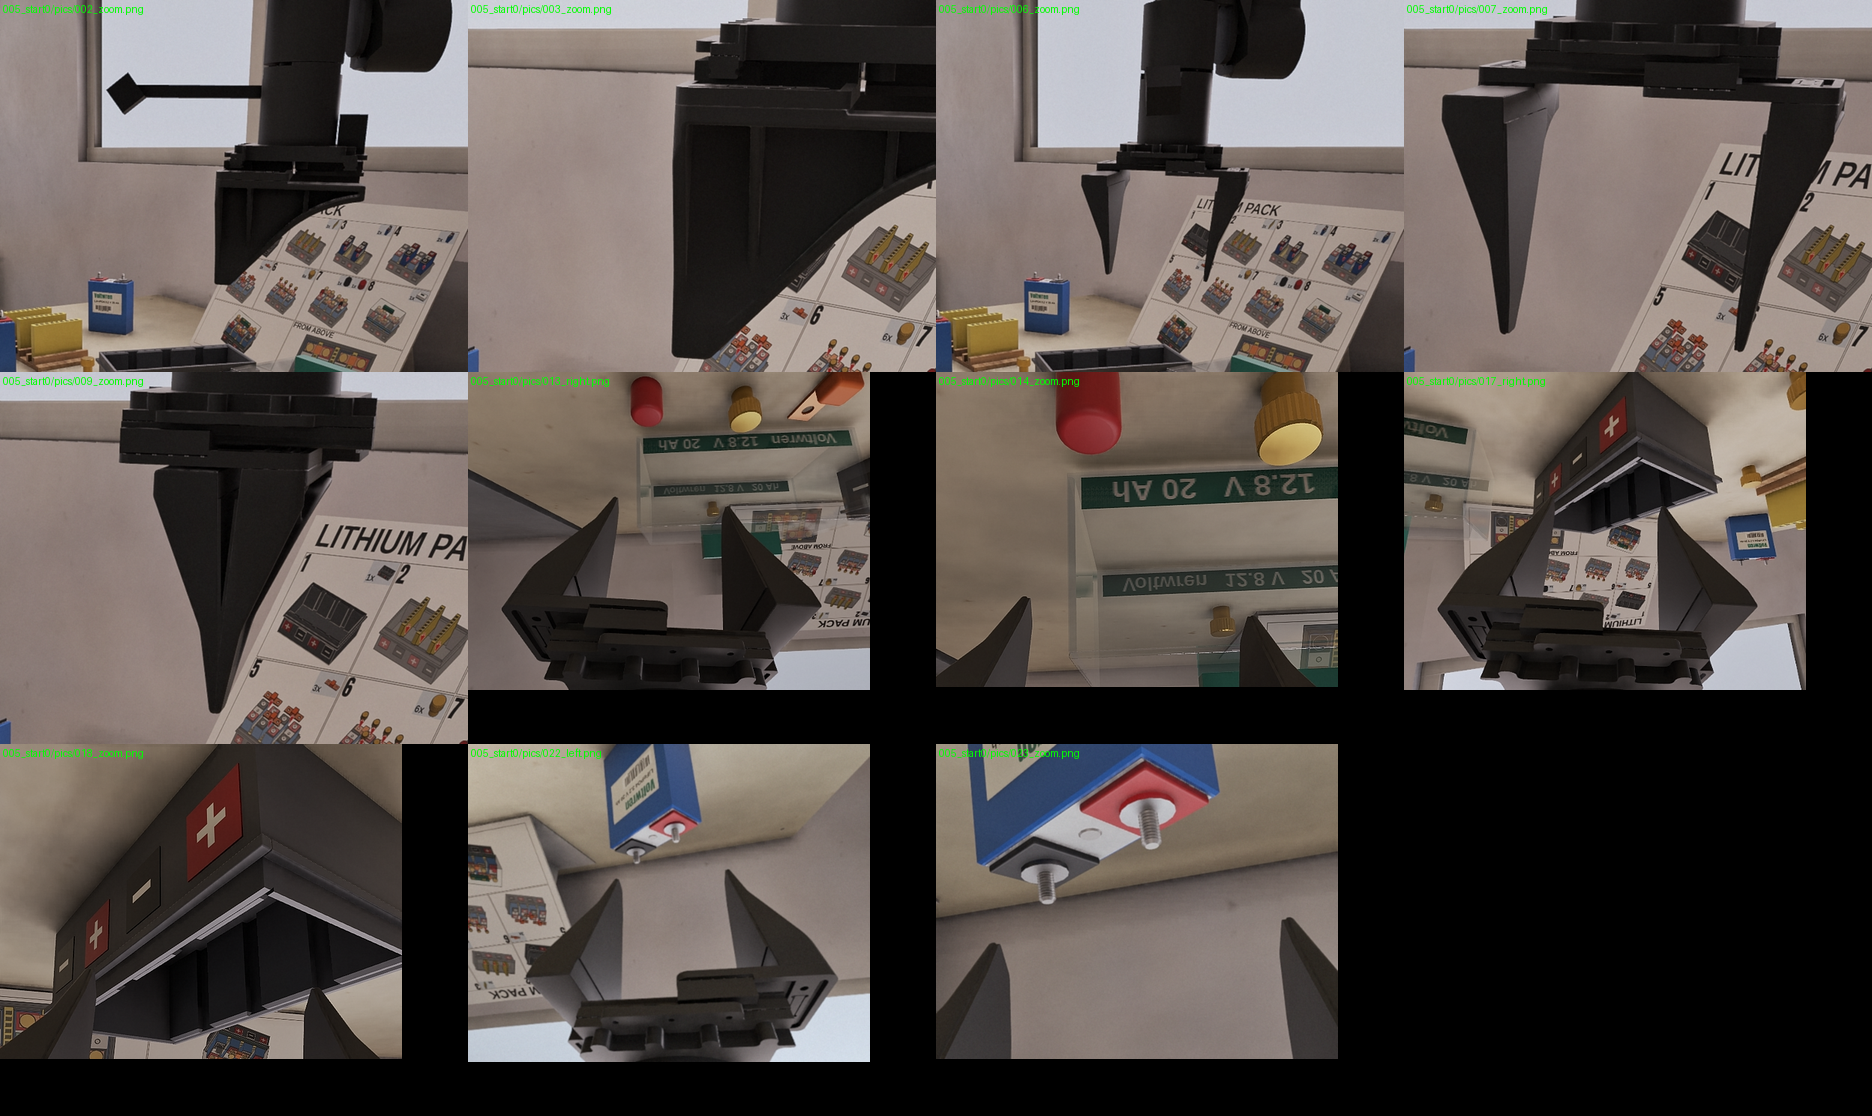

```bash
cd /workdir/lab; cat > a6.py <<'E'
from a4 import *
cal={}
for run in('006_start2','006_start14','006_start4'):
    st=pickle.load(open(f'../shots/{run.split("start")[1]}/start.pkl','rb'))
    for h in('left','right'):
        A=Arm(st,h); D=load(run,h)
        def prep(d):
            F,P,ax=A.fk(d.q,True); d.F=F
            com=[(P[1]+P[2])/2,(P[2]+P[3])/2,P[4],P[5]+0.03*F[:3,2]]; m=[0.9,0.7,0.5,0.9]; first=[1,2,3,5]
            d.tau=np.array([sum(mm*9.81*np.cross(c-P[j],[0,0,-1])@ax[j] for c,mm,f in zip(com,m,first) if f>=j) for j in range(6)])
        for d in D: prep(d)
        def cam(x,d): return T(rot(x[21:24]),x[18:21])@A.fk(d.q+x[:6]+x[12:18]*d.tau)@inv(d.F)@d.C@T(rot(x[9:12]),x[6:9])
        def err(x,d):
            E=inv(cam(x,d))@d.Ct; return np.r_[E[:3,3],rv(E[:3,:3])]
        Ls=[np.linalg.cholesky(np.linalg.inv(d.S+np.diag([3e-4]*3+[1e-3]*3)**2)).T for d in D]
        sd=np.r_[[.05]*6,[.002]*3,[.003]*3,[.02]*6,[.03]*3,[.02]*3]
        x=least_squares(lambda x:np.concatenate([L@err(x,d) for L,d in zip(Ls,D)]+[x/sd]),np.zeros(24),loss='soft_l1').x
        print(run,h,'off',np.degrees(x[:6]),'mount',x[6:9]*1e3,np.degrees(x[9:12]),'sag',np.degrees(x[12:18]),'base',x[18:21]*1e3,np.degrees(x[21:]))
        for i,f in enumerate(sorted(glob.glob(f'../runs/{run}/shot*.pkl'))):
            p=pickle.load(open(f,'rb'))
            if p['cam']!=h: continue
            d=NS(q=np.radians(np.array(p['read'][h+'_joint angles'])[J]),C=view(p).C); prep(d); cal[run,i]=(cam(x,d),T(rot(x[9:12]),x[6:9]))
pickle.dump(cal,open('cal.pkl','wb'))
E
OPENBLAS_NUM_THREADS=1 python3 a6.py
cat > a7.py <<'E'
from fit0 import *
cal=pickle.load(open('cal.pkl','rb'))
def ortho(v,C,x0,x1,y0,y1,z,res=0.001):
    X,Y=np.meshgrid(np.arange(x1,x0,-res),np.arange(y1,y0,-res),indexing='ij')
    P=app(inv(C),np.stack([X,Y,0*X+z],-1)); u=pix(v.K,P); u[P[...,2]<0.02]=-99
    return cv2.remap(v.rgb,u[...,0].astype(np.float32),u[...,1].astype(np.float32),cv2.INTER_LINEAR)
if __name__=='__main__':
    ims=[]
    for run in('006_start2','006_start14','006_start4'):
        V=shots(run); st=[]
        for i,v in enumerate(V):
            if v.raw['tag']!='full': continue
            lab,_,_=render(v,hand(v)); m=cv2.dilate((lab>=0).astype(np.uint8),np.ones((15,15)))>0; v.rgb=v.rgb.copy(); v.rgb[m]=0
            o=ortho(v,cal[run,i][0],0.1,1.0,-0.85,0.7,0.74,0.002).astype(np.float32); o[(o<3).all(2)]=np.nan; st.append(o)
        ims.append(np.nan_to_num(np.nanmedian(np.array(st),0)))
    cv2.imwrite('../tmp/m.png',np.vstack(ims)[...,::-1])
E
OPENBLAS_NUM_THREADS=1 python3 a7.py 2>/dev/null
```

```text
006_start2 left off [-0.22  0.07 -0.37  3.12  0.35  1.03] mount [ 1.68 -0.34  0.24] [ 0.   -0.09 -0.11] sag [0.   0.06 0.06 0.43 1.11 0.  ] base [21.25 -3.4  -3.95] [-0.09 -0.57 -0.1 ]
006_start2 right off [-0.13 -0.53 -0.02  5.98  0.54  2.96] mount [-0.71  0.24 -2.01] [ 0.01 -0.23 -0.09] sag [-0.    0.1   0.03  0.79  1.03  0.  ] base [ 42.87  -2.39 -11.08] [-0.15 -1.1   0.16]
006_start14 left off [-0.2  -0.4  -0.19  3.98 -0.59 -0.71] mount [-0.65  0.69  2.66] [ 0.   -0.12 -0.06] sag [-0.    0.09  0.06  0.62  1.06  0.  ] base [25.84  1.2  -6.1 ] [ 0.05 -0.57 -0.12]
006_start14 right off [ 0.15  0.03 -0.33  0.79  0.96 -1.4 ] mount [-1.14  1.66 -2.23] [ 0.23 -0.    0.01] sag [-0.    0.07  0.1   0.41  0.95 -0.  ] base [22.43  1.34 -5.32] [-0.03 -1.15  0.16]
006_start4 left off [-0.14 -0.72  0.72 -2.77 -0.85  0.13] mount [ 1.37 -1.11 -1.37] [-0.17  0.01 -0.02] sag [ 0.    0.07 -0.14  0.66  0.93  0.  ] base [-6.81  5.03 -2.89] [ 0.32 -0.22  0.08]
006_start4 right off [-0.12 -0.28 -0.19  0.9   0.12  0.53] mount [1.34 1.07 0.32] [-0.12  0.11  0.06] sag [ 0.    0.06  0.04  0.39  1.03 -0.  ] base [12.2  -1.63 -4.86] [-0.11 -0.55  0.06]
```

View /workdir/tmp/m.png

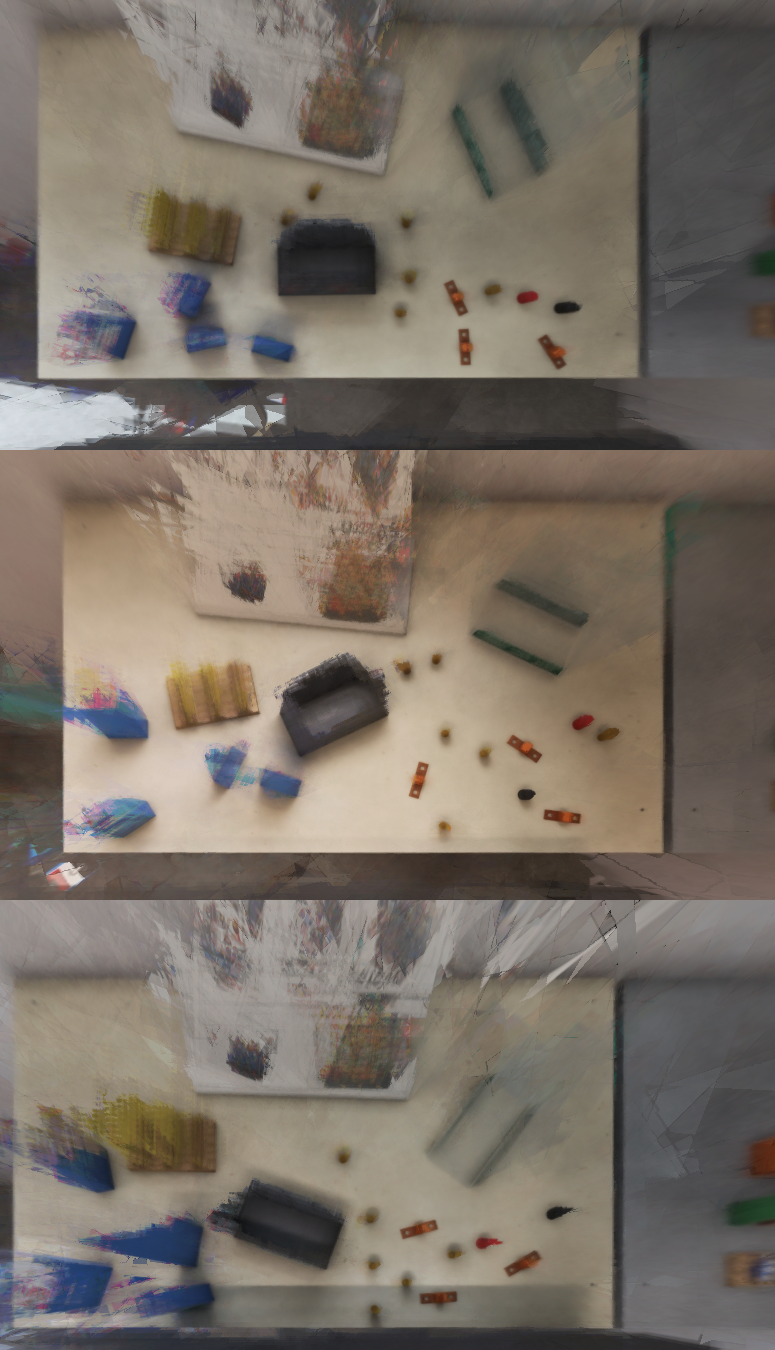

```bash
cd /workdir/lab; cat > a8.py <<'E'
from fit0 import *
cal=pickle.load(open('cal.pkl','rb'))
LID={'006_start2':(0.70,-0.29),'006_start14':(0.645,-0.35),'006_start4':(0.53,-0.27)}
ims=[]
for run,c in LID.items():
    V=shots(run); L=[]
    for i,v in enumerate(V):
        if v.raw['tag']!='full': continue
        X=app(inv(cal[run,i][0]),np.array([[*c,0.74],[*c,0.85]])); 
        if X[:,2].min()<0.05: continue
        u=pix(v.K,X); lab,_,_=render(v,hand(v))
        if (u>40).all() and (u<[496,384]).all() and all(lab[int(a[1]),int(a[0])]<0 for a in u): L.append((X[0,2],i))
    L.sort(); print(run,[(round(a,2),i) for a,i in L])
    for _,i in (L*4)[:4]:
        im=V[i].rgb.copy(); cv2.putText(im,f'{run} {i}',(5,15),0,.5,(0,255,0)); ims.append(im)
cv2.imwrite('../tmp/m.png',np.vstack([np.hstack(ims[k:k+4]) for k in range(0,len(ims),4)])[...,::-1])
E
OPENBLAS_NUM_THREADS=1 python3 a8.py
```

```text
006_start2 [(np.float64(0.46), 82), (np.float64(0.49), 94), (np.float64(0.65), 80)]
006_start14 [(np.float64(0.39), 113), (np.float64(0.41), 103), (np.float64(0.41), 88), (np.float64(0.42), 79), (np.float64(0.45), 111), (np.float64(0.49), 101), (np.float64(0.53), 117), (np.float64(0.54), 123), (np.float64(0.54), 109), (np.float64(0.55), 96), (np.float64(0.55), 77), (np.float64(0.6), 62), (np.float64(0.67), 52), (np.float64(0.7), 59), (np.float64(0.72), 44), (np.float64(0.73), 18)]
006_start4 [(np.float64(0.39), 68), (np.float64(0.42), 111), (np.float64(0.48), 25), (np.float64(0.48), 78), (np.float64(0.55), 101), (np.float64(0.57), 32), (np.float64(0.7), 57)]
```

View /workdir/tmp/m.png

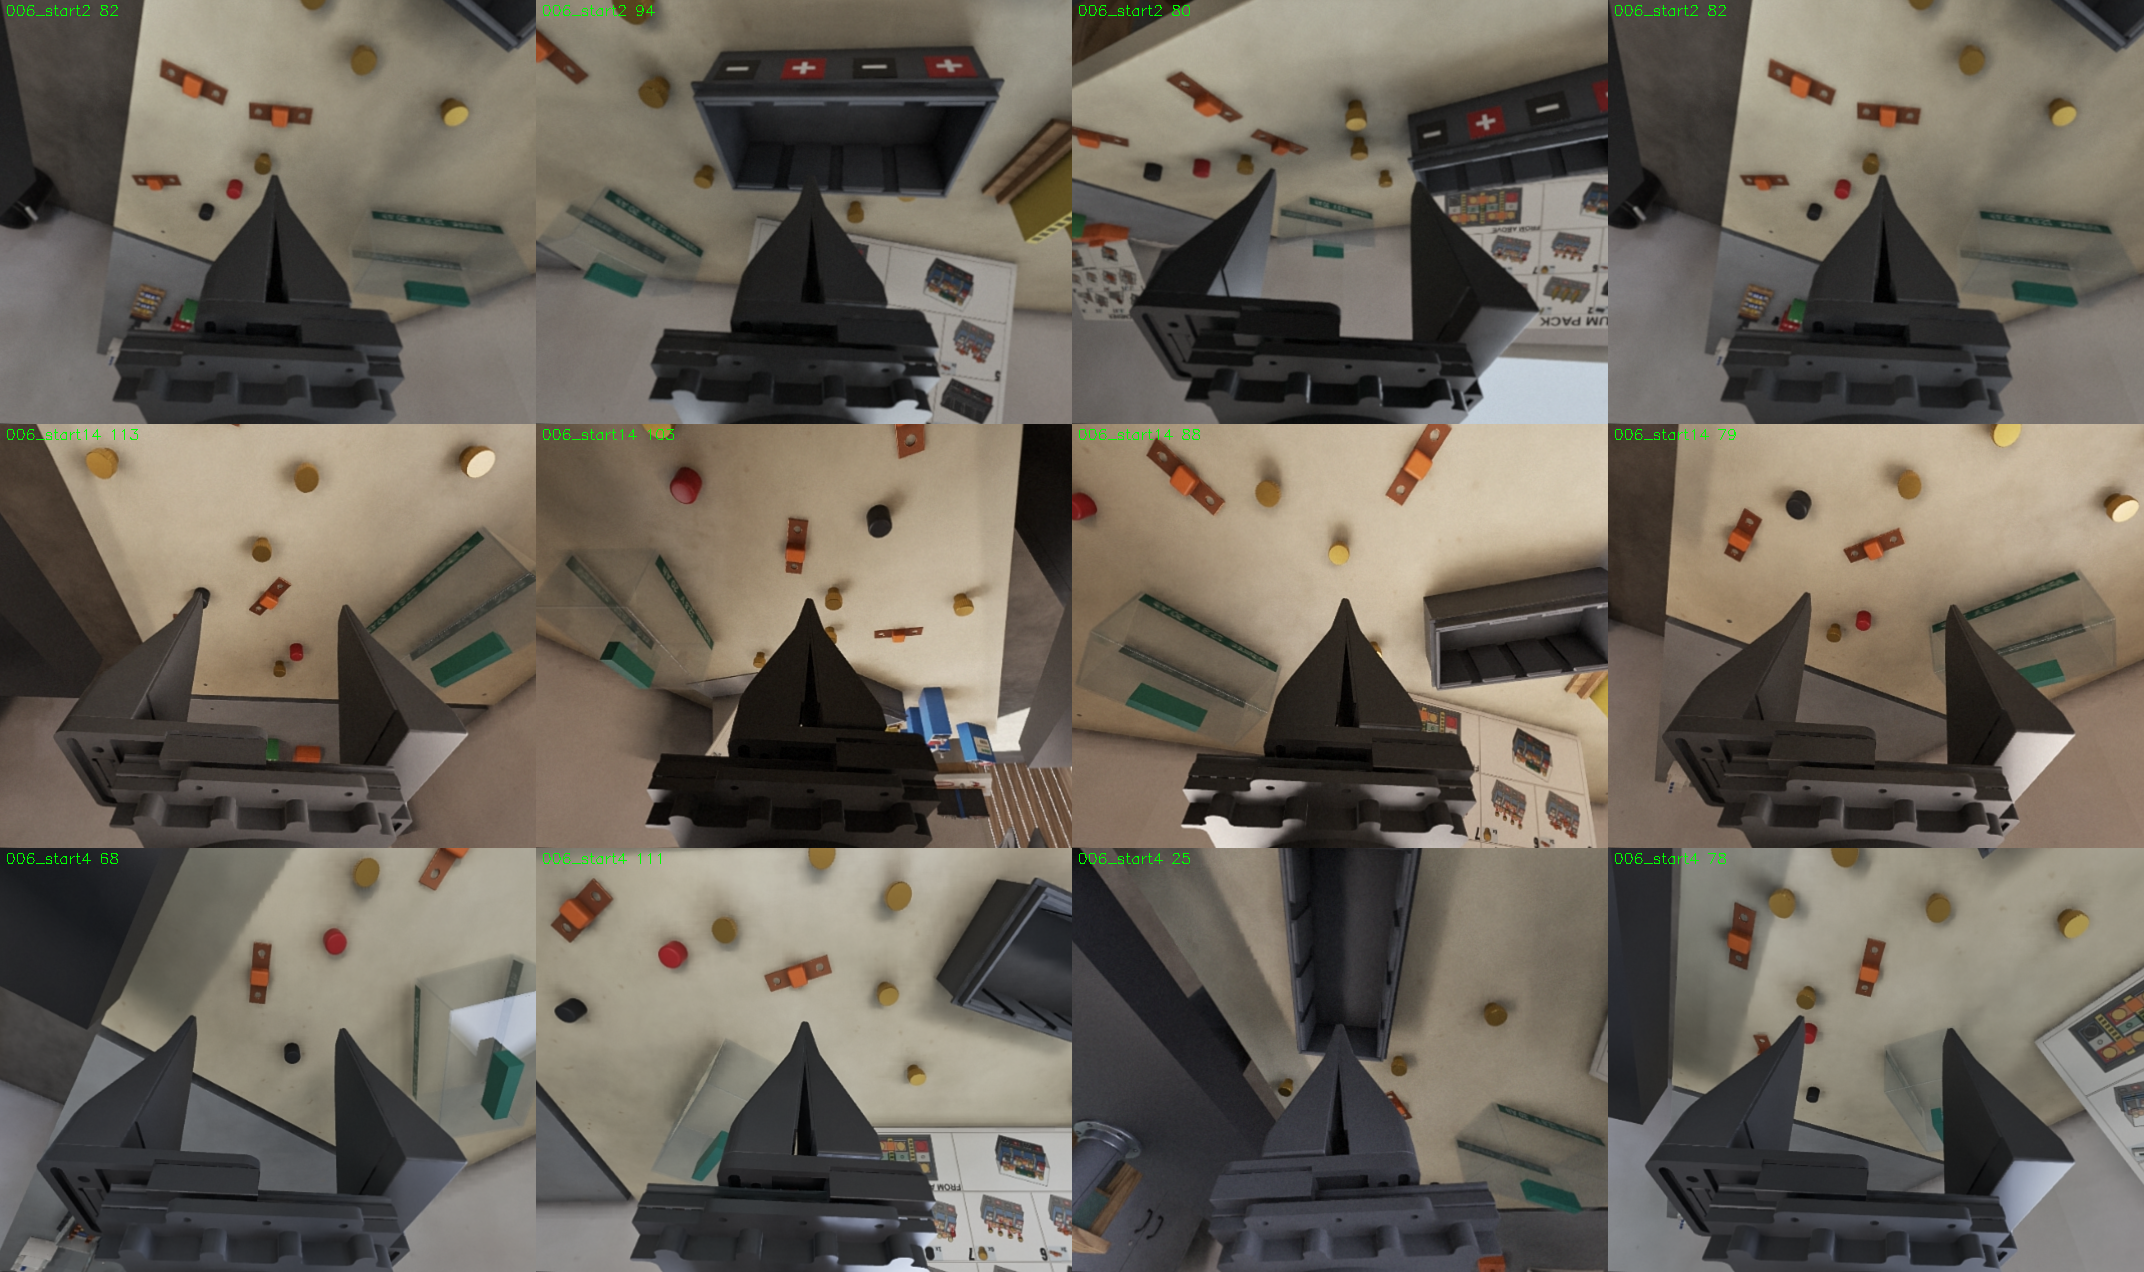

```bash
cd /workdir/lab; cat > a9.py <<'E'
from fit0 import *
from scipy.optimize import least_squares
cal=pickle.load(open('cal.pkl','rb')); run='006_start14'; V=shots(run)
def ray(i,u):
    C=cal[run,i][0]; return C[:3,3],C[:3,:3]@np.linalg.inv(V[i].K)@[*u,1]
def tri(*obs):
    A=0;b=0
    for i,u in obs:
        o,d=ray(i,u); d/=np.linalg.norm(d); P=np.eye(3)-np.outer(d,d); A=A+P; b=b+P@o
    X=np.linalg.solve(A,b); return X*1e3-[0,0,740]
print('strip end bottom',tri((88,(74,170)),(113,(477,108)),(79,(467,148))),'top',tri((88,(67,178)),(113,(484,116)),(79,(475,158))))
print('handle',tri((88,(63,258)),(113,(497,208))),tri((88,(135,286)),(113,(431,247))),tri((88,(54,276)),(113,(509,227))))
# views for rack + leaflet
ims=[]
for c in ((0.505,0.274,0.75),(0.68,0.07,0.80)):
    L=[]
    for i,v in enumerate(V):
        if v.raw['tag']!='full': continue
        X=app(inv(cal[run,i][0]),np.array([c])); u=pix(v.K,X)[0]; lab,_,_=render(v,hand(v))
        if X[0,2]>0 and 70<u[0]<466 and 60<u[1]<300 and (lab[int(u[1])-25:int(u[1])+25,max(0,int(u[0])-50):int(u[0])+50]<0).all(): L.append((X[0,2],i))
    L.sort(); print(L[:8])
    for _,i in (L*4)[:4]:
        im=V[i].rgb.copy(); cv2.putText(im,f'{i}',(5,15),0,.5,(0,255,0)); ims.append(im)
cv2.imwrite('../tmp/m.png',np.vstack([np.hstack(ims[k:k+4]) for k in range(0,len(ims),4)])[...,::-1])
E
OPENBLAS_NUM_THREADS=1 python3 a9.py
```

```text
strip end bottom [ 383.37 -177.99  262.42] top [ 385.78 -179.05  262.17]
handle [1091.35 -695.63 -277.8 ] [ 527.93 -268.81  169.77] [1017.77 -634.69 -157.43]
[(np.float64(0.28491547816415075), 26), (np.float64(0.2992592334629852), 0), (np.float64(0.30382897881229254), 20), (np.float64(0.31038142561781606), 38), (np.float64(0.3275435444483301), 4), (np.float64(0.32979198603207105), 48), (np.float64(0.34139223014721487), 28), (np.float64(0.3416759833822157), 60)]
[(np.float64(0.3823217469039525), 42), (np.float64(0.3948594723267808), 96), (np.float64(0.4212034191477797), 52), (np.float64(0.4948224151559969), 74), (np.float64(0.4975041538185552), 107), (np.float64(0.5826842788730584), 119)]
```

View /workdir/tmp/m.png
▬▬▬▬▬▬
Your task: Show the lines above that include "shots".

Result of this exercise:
    st=pickle.load(open(f'../shots/{run.split("start")[1]}/start.pkl','rb'))
        V=shots(run); st=[]
    V=shots(run); L=[]
cal=pickle.load(open('cal.pkl','rb')); run='006_start14'; V=shots(run)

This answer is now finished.